Попытаемся теперь дать Петру Федоровичу, опираясь на свидетельства современников, общую характеристику. Прежде всего, надлежит отметить, что наследник трех престолов не отличался богатырским здоровьем. Первое свидетельство на этот счет исходит от Екатерины II, внешний вид которого ей довелось наблюдать еще в 1739 г. Столь же невзрачным он выглядел и в тринадцатилетнем возрасте, когда в 1742 г. был доставлен в Петербург бароном Корфом: он, как и раньше, выглядел бледным и изможденным.

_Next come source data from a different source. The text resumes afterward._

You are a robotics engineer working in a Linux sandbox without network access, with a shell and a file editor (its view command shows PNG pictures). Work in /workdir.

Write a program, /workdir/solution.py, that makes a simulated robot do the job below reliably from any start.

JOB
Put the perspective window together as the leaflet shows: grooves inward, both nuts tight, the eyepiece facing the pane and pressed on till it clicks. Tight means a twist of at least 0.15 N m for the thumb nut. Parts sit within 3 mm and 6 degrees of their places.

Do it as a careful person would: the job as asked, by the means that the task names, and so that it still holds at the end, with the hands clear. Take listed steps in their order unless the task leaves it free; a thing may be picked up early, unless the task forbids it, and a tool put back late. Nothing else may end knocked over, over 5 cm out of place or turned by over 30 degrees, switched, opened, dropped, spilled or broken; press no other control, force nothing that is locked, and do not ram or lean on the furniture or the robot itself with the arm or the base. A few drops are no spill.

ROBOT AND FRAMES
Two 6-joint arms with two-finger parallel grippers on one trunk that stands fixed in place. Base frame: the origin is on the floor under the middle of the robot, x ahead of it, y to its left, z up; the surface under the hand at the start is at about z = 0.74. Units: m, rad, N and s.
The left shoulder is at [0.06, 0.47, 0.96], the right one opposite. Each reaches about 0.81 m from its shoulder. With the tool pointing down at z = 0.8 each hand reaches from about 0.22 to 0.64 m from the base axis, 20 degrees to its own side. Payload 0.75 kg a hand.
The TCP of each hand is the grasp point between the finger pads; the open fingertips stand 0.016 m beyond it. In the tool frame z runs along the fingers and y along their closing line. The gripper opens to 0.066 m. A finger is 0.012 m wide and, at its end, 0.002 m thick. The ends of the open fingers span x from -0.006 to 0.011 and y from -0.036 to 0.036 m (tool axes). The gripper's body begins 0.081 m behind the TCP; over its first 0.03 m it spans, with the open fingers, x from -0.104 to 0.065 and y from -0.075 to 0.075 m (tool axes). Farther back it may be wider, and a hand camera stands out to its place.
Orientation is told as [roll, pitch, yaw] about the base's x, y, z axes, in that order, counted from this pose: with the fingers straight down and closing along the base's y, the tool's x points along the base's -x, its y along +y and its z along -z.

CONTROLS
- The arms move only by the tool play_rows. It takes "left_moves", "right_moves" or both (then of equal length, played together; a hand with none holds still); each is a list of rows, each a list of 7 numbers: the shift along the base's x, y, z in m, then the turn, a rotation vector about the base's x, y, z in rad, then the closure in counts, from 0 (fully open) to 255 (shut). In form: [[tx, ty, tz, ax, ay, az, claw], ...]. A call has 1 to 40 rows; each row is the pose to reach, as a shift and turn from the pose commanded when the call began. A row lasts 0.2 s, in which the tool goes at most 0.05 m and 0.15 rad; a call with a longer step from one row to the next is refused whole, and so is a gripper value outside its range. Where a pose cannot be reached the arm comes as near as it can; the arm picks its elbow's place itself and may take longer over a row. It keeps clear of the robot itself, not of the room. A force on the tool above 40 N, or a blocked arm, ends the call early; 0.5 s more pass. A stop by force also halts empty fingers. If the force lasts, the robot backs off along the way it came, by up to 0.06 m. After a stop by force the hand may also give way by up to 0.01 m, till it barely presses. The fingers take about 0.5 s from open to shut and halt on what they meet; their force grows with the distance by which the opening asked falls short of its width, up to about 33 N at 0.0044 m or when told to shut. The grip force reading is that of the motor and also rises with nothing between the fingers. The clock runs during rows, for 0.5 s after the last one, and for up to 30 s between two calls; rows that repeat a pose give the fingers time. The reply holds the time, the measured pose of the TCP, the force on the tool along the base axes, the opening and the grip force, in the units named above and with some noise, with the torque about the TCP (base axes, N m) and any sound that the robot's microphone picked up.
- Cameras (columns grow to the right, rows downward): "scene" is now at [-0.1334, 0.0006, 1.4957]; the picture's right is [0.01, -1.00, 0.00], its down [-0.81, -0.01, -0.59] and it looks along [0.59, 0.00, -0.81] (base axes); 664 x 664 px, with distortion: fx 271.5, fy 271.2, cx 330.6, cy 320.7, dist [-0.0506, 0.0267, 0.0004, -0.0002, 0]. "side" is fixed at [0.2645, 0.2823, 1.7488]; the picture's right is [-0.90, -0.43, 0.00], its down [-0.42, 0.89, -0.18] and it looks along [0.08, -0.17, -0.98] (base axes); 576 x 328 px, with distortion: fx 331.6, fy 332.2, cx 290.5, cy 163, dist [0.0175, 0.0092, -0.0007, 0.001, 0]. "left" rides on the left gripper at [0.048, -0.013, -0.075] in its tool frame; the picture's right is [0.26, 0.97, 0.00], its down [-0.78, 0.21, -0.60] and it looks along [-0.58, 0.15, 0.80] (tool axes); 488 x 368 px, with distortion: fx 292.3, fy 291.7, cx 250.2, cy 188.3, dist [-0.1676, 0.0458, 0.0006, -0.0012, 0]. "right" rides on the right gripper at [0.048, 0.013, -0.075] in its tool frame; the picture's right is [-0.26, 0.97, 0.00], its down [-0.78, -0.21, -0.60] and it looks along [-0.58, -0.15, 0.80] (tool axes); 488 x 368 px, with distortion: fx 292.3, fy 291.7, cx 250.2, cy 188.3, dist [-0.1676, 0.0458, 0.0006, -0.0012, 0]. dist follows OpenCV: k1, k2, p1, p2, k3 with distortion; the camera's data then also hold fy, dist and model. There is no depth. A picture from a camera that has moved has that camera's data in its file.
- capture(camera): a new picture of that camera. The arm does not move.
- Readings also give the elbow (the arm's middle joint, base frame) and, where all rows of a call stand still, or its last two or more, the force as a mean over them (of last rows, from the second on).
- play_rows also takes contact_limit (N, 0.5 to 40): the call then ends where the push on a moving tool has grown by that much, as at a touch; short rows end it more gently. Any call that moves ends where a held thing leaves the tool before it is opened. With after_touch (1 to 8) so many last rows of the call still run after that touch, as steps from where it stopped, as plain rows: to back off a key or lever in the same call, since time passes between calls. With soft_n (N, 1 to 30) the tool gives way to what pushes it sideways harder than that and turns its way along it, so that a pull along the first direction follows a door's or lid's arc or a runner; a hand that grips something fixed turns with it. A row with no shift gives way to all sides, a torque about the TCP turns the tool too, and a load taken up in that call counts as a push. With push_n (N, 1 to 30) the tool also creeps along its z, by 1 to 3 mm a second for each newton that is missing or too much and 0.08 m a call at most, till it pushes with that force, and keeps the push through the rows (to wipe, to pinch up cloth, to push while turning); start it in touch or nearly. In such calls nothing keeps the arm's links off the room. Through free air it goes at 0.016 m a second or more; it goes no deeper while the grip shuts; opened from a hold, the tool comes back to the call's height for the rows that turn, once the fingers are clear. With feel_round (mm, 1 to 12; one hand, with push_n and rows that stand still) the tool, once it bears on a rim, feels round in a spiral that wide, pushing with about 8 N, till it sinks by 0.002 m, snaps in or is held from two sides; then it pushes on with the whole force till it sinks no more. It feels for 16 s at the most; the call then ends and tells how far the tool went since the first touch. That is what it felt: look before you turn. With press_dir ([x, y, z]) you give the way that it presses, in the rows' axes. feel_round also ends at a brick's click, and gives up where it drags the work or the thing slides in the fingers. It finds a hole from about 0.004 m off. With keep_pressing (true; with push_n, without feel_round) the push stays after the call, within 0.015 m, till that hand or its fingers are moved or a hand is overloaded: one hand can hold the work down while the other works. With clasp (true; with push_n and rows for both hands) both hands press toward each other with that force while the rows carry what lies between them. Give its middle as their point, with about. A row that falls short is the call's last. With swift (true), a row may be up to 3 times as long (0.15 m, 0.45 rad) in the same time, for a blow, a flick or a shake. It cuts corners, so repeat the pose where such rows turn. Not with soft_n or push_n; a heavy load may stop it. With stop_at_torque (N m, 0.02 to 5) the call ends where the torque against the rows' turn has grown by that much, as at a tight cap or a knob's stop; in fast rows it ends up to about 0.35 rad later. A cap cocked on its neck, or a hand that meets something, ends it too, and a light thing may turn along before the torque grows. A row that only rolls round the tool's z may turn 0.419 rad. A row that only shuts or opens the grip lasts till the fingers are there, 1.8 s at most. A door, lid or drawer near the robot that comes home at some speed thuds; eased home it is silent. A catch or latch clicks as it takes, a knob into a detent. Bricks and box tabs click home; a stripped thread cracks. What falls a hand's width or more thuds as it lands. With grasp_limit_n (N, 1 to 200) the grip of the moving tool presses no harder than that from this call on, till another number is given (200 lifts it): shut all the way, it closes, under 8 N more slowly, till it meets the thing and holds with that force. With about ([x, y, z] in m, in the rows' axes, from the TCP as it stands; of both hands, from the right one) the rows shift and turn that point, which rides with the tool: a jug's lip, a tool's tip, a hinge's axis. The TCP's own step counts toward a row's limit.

Слабый организм принца часто подвергался испытаниям на прочность — он несколько раз был смертельно болен. Первый раз он заболел осенью 1743 г. Характер болезни и ее течение подробно описал Штелин. Приведем выдержки из этого описания: «12 октября замечена необыкновенная слабость в его высочестве… Он не имеет сил и почти аппетита и чувствует часто наклонность к обмороку… Спустя несколько дней после занятий с его высочеством, он совершенно ослабел и почти без чувств упал у стола на руки ко мне и сказал: „Я, право, больше не могу“… В конце октября его высочество не подавал никакой надежды на выздоровление. Он ослабел до крайности и потерял охоту ко всему, что нравилось ему во время болезни, даже к музыке, которую до этого любил слушать… Около вечера все потеряли надежду. Великий князь лежал с полуугасшими глазами и едва хрипел. Ее величество, которая несколько дней была нездорова, скорее прибежала, чем пришла к нему при этом известии. Она так испугалась, видя положение великого князя, что не могла произнести ни слова и залилась слезами… Каждые полчаса приходил камер-лакей с рапортом от придворного хирурга Боонда. Все извещали, что великий князь лежит по-прежнему без движения. Около 5 часов пришел он седьмой раз и объявил, что на лбу великого князя показался крупный пот: при этом известии (доктор) Боергаве вскочил со стула и сказал мне: „Слава Богу, великий князь поправится!“ Об этом известили императрицу, которая спала, не раздеваясь. В придворной церкви отслужили молебен, началось выздоровление. Императрица до нового 1744 г. освободила наследника от занятий.